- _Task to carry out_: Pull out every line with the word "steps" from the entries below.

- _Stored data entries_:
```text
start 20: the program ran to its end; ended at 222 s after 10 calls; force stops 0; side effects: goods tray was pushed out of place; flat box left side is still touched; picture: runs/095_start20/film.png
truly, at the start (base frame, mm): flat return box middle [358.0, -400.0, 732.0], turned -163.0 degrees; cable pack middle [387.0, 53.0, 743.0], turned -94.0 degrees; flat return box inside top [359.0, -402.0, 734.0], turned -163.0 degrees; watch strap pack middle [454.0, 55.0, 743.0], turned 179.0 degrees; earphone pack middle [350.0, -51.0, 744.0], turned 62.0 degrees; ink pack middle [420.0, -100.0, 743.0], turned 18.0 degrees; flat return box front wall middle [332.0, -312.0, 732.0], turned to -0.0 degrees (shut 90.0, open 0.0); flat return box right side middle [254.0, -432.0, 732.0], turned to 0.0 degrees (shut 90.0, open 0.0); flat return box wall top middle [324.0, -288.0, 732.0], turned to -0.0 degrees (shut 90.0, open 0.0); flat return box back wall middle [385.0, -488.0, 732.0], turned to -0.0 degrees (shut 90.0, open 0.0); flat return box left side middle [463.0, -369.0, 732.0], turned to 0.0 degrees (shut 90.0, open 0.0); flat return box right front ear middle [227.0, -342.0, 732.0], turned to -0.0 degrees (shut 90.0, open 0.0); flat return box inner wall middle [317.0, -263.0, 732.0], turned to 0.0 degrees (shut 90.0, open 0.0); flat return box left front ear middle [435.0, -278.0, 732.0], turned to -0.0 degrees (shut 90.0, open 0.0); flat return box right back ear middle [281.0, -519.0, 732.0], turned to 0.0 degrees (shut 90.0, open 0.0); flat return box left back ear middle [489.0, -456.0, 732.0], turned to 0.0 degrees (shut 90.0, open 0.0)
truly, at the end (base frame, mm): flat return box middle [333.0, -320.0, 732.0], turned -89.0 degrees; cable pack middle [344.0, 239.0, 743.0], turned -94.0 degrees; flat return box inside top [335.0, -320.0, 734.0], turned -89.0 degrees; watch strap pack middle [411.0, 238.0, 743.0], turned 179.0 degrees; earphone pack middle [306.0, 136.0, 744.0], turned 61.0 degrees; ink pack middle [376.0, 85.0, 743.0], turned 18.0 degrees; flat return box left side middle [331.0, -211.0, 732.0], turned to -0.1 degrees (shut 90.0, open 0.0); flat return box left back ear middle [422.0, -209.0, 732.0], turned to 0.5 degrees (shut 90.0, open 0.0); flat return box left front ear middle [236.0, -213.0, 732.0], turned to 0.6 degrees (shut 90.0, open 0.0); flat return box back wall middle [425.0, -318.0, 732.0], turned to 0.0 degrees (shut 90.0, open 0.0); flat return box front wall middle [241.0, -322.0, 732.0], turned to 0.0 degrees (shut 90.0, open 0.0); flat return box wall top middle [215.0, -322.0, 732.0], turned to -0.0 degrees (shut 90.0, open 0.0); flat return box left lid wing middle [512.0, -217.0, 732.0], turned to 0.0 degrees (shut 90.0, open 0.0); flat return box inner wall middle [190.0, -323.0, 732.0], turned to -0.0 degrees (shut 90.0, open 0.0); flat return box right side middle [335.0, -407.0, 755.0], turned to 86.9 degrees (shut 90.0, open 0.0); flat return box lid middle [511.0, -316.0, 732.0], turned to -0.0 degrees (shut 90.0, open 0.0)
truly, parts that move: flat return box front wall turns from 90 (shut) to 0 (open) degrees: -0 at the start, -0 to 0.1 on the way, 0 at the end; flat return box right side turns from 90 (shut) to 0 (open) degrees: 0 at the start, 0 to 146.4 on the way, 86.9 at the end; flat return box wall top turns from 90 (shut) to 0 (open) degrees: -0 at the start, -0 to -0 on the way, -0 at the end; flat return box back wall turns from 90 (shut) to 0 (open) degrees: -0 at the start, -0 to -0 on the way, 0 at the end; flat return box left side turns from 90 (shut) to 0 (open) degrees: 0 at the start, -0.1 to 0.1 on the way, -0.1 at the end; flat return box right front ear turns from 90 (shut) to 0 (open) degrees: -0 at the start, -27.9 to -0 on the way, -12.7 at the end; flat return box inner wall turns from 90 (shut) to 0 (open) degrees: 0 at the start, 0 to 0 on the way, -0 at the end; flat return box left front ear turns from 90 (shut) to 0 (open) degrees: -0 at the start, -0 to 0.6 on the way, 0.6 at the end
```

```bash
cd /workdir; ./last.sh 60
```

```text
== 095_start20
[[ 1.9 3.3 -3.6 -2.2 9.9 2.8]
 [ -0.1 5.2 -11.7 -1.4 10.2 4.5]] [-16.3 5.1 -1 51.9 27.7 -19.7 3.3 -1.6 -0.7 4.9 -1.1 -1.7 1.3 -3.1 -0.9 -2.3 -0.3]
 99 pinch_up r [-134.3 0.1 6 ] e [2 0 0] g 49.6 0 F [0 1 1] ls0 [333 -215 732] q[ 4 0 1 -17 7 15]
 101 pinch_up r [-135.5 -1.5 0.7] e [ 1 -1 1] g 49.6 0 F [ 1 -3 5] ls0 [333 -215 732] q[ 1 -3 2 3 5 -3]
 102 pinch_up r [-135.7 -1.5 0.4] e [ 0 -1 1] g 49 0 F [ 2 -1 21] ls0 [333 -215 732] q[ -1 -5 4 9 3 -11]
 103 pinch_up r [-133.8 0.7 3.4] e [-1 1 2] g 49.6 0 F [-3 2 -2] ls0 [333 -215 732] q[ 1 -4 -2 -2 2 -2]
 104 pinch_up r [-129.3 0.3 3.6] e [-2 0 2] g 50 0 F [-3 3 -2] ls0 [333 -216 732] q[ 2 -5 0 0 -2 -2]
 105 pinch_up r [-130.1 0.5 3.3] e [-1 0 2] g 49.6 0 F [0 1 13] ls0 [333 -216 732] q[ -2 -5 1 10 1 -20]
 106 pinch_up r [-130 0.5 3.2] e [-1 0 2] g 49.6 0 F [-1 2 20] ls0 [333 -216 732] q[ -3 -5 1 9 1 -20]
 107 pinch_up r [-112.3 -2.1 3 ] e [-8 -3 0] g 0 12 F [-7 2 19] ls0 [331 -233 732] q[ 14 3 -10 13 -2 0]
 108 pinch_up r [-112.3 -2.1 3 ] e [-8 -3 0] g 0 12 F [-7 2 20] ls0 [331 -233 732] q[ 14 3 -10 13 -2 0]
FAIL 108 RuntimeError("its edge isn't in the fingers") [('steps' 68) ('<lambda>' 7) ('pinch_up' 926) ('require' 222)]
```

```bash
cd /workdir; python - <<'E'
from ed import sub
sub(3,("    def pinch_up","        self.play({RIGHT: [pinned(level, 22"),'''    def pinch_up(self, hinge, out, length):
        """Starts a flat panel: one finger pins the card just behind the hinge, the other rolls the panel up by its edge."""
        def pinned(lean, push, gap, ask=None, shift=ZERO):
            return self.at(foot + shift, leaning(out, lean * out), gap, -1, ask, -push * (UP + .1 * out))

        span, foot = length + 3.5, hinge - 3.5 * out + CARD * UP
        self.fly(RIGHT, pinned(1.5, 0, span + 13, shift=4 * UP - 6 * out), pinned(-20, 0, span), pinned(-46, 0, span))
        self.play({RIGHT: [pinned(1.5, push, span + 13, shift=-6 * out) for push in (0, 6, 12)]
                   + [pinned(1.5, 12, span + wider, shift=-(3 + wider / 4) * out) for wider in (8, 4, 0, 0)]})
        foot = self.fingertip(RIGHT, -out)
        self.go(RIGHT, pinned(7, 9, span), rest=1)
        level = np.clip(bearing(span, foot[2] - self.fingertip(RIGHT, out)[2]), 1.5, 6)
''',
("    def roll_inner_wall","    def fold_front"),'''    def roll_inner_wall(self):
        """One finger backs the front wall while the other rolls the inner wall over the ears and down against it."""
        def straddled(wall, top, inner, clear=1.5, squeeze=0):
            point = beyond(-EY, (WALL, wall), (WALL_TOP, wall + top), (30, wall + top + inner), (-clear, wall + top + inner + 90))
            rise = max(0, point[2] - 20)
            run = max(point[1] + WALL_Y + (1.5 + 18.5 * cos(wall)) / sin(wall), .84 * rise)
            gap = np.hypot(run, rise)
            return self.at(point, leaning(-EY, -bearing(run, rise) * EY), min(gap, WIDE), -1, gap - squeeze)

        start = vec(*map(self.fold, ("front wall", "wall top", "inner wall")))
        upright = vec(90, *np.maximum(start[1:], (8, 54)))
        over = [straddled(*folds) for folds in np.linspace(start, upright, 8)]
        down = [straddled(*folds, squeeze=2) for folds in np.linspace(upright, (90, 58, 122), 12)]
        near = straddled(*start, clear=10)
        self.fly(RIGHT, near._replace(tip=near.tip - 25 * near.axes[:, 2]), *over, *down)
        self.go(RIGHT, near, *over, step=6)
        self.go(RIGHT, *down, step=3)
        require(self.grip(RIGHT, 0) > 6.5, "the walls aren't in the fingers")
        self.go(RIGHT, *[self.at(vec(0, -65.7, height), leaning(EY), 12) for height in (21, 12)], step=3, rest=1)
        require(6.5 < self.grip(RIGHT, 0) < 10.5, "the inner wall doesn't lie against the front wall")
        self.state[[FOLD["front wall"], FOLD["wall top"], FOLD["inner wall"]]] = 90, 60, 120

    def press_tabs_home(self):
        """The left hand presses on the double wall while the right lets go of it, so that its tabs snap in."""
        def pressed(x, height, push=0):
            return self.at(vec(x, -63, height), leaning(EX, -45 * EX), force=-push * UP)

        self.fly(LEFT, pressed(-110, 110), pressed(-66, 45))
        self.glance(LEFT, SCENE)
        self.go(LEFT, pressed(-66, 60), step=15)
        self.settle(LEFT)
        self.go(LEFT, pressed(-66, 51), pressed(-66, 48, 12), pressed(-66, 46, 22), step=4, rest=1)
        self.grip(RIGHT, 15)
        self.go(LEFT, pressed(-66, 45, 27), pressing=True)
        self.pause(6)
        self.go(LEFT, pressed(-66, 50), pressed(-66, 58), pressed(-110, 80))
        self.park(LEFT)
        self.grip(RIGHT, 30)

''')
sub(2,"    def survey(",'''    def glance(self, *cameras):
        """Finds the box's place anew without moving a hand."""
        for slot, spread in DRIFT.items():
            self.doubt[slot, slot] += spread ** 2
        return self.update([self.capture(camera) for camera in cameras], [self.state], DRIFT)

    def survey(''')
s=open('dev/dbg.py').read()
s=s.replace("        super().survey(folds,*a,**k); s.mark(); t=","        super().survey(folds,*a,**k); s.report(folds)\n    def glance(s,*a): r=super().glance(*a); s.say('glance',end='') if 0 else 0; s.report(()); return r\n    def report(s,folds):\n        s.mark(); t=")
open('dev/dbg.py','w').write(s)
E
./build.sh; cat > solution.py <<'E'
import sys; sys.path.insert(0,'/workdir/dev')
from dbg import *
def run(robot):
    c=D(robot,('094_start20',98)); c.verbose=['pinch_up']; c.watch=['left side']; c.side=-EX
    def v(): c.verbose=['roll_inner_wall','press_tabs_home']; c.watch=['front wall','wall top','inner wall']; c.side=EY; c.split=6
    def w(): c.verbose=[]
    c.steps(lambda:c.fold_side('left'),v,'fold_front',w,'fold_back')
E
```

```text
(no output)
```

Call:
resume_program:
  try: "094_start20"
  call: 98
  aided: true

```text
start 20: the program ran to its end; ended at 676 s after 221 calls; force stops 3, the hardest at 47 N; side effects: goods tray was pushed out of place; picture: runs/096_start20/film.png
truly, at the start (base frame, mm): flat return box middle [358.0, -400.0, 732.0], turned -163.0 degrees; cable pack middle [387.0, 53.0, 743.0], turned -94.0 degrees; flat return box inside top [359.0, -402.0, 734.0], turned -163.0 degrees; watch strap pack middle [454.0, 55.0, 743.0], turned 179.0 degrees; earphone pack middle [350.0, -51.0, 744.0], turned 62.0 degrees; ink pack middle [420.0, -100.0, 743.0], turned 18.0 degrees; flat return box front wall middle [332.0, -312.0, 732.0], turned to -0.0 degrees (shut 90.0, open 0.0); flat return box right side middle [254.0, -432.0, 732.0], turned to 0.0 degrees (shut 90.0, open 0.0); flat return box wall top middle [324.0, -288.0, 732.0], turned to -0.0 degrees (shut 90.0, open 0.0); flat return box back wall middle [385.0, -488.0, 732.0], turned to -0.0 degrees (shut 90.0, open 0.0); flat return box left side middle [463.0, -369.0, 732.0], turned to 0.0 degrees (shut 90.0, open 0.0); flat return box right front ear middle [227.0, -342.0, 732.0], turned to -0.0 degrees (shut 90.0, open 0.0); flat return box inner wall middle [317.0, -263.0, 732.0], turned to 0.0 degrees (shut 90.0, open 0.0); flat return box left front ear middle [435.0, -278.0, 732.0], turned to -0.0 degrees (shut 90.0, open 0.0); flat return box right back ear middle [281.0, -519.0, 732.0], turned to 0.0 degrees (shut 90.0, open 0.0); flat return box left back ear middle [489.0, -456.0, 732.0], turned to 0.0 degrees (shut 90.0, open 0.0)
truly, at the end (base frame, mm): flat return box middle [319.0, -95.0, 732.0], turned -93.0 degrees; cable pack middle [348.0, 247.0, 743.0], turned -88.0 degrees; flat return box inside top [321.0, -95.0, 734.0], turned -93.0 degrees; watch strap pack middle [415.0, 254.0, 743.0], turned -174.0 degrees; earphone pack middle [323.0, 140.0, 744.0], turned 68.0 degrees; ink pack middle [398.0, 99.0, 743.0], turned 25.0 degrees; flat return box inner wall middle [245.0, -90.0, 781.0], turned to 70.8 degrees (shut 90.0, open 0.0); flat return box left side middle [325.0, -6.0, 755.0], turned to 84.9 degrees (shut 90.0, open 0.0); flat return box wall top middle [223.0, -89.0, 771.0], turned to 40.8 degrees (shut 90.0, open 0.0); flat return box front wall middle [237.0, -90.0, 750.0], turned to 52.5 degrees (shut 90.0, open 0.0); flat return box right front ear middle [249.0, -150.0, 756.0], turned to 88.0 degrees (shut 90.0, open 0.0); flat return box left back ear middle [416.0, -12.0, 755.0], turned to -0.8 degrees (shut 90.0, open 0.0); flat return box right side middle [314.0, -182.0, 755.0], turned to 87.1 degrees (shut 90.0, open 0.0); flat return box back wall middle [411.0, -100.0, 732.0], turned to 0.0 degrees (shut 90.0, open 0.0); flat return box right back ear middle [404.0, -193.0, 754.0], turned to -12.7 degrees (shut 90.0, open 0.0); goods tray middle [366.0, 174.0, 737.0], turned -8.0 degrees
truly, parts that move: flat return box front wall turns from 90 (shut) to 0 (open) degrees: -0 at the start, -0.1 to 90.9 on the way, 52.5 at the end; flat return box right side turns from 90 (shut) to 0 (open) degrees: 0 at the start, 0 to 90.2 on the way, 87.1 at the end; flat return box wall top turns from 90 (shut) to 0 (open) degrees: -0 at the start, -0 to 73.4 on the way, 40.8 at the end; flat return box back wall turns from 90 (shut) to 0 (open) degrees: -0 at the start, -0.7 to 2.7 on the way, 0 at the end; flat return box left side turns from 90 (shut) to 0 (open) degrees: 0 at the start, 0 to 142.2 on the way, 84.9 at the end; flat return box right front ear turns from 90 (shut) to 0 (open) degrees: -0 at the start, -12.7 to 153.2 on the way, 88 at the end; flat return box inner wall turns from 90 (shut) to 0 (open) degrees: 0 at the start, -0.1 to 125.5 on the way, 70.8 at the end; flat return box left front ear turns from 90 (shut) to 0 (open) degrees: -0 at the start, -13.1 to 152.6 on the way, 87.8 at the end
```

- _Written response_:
FAIL 108 RuntimeError("its edge isn't in the fingers") [('steps' 68) ('<lambda>' 7) ('pinch_up' 926) ('require' 222)]
    c.steps(lambda:c.fold_side('left'),v,'fold_front',w,'fold_back')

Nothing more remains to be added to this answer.